Каждый из монологических голосов романа бесспорно узнаваем и наделен собственной индивидуальностью, но в моменты наиболее напряженной духовной жизни, в моменты прозрения, границы индивидуального сознания исчезают, и «я» становится частью некоего мистического целого, которое превосходит любые физические и пространственные рамки.

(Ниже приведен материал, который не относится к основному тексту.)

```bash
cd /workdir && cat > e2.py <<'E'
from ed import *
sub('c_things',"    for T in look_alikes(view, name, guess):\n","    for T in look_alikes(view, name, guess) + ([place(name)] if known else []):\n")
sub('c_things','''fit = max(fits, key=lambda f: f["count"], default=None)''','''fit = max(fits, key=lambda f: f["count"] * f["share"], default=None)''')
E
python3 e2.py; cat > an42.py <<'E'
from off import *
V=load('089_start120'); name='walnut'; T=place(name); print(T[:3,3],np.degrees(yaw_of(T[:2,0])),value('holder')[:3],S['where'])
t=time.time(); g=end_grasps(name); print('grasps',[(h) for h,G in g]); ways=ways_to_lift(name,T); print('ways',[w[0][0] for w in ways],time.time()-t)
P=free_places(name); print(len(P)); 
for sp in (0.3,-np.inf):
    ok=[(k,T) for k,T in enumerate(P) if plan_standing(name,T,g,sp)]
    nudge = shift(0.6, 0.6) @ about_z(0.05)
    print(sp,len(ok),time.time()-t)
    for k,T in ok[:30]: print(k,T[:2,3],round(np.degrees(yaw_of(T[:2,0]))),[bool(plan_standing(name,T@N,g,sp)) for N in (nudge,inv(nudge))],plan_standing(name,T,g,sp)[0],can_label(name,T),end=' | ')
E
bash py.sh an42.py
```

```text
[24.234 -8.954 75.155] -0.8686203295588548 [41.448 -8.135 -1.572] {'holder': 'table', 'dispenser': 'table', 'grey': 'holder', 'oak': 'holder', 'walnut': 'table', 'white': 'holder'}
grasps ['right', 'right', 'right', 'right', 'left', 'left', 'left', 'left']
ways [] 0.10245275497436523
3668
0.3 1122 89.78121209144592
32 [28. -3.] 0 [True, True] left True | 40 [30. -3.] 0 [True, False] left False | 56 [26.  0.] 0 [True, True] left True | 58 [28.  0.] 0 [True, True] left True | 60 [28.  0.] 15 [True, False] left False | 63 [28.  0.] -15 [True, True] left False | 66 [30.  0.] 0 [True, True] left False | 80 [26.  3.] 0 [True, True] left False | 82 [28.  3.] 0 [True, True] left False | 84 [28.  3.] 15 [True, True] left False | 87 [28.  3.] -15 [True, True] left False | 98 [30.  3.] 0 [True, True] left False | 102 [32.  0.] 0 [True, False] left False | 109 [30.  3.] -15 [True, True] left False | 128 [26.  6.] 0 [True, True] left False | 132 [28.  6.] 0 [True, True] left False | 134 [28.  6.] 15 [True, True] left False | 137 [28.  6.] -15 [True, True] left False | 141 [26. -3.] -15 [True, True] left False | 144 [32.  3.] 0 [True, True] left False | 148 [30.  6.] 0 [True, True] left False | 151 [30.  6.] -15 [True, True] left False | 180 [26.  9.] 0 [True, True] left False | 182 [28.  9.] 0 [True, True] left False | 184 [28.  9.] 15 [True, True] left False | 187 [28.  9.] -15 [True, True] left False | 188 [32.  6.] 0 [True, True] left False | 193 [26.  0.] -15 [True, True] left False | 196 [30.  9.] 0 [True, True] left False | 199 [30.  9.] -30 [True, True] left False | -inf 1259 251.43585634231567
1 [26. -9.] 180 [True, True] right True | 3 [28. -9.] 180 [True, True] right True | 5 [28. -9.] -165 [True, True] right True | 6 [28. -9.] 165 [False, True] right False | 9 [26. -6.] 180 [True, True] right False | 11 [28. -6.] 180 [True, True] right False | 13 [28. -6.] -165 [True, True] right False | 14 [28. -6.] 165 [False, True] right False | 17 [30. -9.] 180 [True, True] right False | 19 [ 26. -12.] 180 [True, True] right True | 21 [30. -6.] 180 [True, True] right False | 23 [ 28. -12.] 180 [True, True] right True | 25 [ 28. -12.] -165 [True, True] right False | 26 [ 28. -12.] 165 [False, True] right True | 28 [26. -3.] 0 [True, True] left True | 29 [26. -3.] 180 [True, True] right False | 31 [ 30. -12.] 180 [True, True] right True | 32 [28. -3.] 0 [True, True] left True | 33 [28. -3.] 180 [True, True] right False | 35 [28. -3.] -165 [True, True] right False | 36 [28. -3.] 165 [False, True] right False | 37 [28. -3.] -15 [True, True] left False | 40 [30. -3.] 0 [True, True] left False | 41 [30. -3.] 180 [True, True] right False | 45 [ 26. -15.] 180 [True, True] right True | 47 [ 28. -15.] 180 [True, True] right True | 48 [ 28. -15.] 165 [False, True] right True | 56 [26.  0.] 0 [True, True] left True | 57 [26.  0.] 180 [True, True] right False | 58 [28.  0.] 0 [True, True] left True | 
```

Для такой концепции личности позитивистский роман с его строгими причинно-следственными связями не подходит, и личность у Вулф строится не по линейному закону саморазвития, а включает в себя истории всех связанных с нею людей. Вулф сочиняла роман, слушая музыку Бетховена (его имя не случайно дважды появляется на страницах «Волн»), и индивидуальные монологи звучат не как разноголосица отдельных мелодий, а сливаются в единую, сложно оркестрованную симфонию. Это особенно очевидно в сценах, связанных с Персивалом: в первой, когда всем персонажам около двадцати пяти лет и они провожают Персивала в Индию, где он вскоре умрет; и во второй, когда в зрелом возрасте они обедают в Хэмптон-Корте и вспоминают своего друга.
Персивал – единственный персонаж в романе, данный исключительно через восприятие других, центр притяжения для них именно потому, что в нем нет внутренней раздвоенности и саморефлексии прочих персонажей. Персивал, с их точки зрения, – герой, капитан школьной команды по крикету, спортсмен, охотник, воплощение имперского духа, нормальности. Персивал создан по тем самым законам определенного, даже литературно-условного характера, которые Вулф опровергает во всех остальных персонажах. И все устремляются к Персивалу, как к оплоту стабильности, подобно тому, как мотыльки слетаются на свет лампы. Пока Персивал не появляется в ресторане, каждый ощущает какую-то нехватку, пустоту, чувствует себя картонным силуэтом на фоне декораций, а с его появлением они превращаются в единое целое, он – их проводник в мир предметов и физических явлений, в его присутствии замолкает субъективность, и все члены кружка гармонично дополняют, завершают друг друга.
В образе Персивала видно, что хотя модернисты считали представление о неизменности, объективности человеческой личности устаревшим, ностальгия по этой объективности, по «совершенному человеческому существу» была свойственна и им. Но связанные с Персивалом (и в меньшей степени с Луисом) идеи контроля, авторитета, власти вступают в противоречие с преобладающей в романе концепцией личности как разноуровневых пересечений множественных «я», как вечного потока, круговорота. Любая упорядоченность этого потока может быть только ложной, кажущейся, и нелепая, случайная смерть Персивала (его лошадь споткнулась о кротовую кучу, он упал и разбился) символизирует нежизненность его позиции и тех идеалов, которые он представлял.